When Bruce Bartlett talks -- we listen -- and so should the Bush White House
So -- the dollar is falling precipitously, gas prices are soaring, Social Security and Medicare and Medicaid are on the brink of collapse, the budget deficits are spiralling out of control as Congress goes on an endless spending binge -- and what is the Treasury Department's role in all of this? According to Bruce Bartlett, not much -- because of more curious inaction by the Bush administration.
No wonder I'm not fired up about Social Security reform -- it appears Mr. Bush has gone on his roadshow without a detailed plan to lay on the table.
And come to think of it, weren't we going to overhaul that complicated tax system after the election? (Where have we heard that before, only each time they "simplify it" we get even more forms to fill out and more complex schedules and formulas to figure out -- and you just probably did your tax form with attendant groans, curses and epithets -- not to mention new batteries for your calculator.)
But Mr. Bartlett lays out some serious staffing problems at Treasury, with many top positions unfilled and no candidates even in the pipeline awaiting confirmation, and he explains to those of us whose knowledge of economics is pretty rudimentary, why the Treasury department has traditionally been one of the most important departments in the Federal government since the earliest days of our Republic.
At tax time, or any time, this is a must read. I am particularly troubled (yes, boys and girls, not only Democrats get "troubled and disturbed") by the revelation that all economic policy is being run from the White House and Andy Card and Karl Rove. Now they may be political geniuses both, and who am I to quibble with political pundits preaching from their podiums, but I doubt that they are expert economists, nor can they formulate economic policy from the White House without some trustworthy and expert advice and analysis from the specialists at Treasury.

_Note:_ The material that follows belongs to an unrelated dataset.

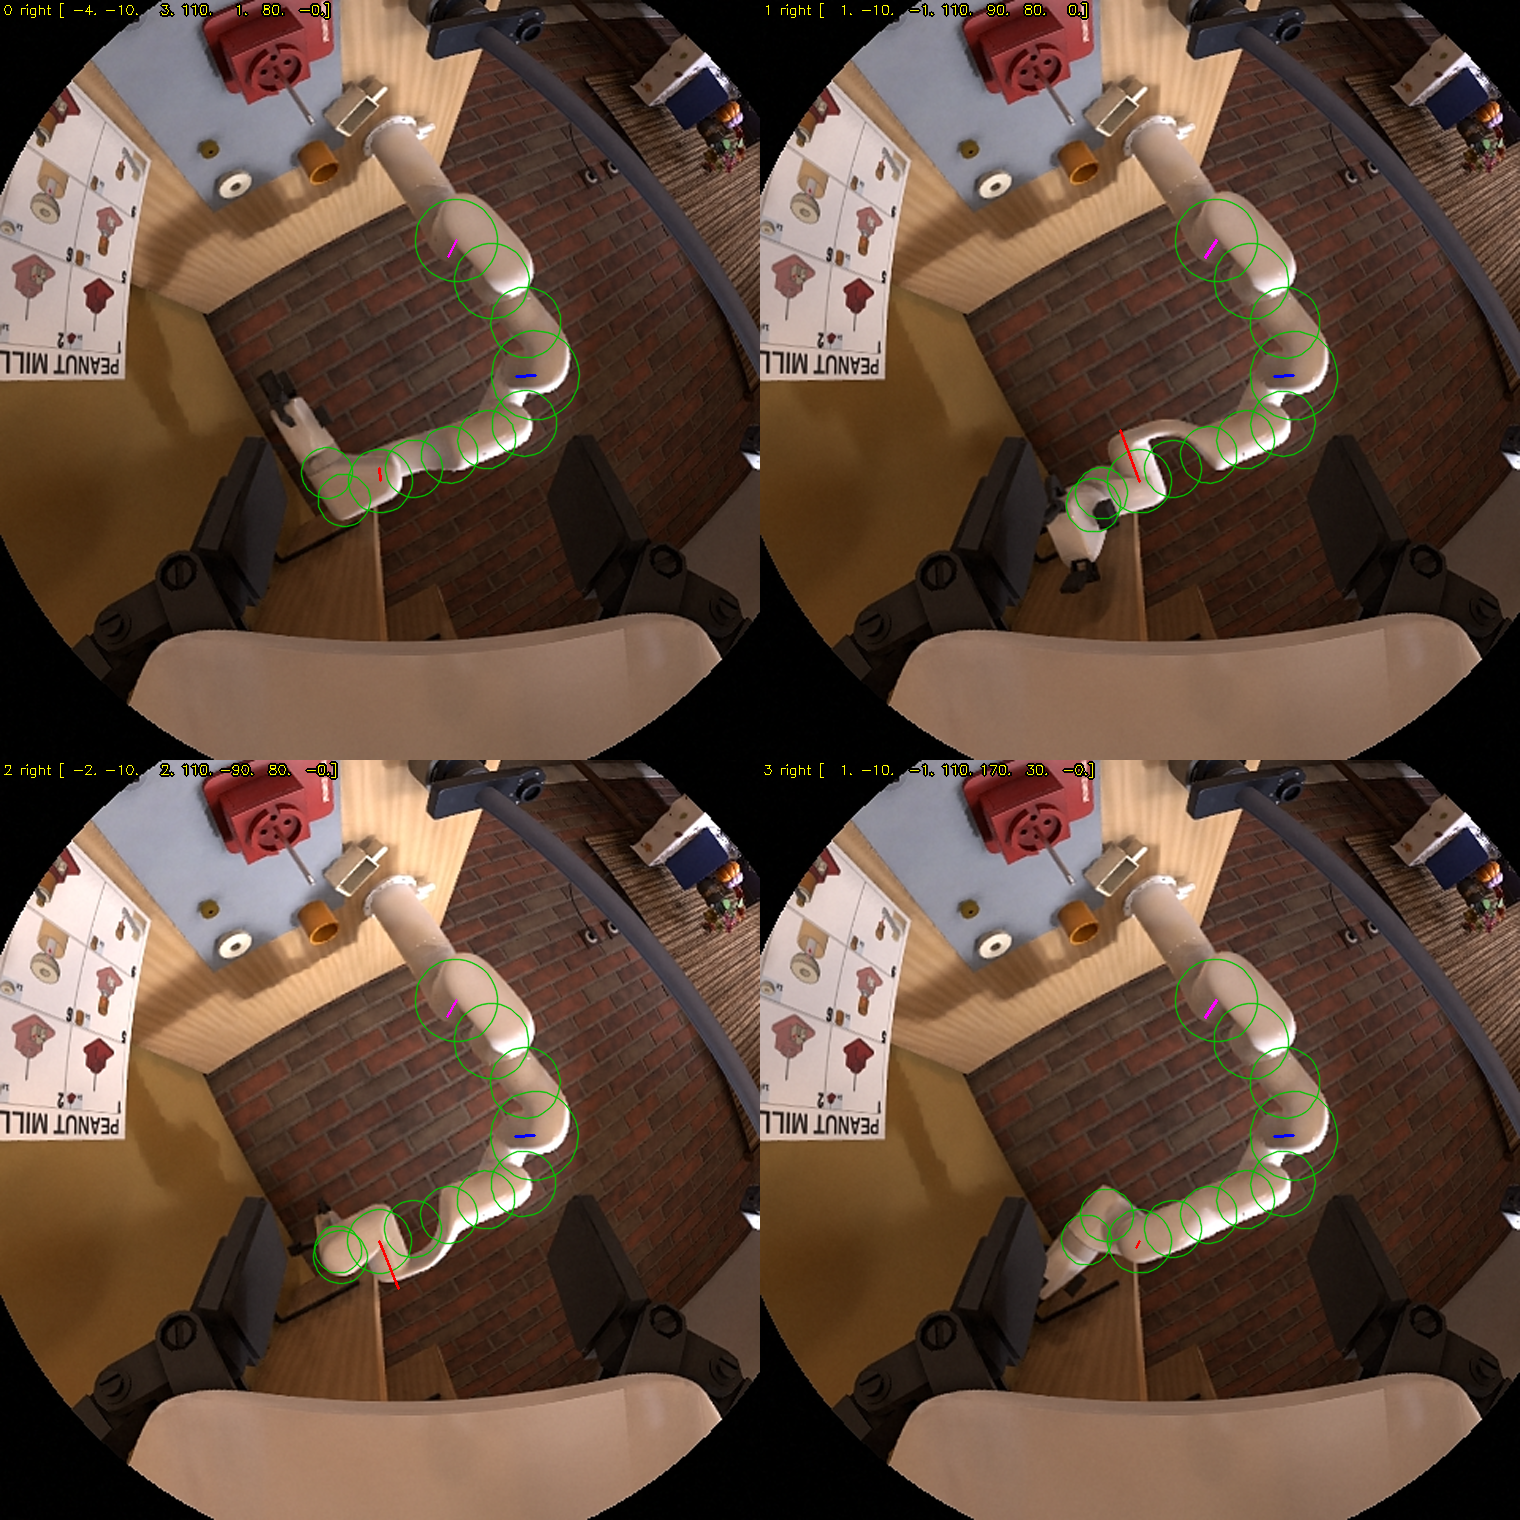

This isn't as sexy as wars of liberation, but as the Depression showed us, an inattention to the economy can have disastrous consequences.
From what Mr. Bartlett has written here, it appears that this neglect of the Treasury is deliberate, and may prove dangerous in the long run -- especially if some unforseen economic crisis crops up in the future.
Read more from the article:
. . .Nevertheless, Treasury has always been the premier economic agency of the government. Generally speaking, the Treasury secretary is the administration's principal economic spokesman, and the department attracts the best and brightest of those with an economic bent who wish to serve in government. This was especially the case during the Clinton administration, which had an extremely high level of talent at Treasury.
The department's expertise has been sorely missed during the Social Security reform debate. It is now clear that the White House put insufficient resources into developing its proposal -- such as it is, with no detailed plan yet on the table. As chairman of the board of trustees of the Social Security system, the Treasury secretary ought to have been at the forefront of developing this plan. Instead, he has been used only as a salesman.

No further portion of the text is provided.